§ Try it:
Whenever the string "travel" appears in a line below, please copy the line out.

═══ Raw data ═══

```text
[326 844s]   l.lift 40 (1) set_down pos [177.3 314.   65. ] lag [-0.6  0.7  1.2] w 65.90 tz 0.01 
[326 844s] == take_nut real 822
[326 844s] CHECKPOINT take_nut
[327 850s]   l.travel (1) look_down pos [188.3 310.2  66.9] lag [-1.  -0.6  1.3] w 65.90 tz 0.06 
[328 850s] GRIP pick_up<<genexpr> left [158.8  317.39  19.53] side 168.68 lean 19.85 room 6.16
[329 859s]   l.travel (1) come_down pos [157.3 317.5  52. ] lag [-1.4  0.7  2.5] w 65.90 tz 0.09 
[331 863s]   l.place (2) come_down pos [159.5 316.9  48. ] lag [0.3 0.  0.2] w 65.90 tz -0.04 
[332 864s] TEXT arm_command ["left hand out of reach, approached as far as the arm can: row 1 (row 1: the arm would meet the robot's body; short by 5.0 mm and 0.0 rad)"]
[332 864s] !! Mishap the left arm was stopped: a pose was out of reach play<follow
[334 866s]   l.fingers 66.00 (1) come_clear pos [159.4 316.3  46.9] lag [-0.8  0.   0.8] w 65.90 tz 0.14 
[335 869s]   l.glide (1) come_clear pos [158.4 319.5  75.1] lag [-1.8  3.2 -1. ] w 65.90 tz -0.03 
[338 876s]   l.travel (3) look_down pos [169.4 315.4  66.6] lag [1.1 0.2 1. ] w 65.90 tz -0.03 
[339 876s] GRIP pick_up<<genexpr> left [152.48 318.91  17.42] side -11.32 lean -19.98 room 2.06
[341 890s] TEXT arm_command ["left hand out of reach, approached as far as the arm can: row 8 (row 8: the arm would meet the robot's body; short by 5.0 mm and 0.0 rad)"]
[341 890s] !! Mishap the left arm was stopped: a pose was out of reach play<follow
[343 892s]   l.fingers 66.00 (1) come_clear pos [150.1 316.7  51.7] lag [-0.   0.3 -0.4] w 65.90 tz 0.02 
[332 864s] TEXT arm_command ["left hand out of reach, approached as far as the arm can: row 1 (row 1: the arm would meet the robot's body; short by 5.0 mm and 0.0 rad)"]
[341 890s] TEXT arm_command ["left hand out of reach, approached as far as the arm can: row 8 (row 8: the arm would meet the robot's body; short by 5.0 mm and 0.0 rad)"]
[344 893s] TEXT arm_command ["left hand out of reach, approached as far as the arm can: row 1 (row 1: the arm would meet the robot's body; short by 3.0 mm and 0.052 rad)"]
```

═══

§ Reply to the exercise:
[327 850s]   l.travel (1) look_down pos [188.3 310.2  66.9] lag [-1.  -0.6  1.3] w 65.90 tz 0.06 
[329 859s]   l.travel (1) come_down pos [157.3 317.5  52. ] lag [-1.4  0.7  2.5] w 65.90 tz 0.09 
[338 876s]   l.travel (3) look_down pos [169.4 315.4  66.6] lag [1.1 0.2 1. ] w 65.90 tz -0.03 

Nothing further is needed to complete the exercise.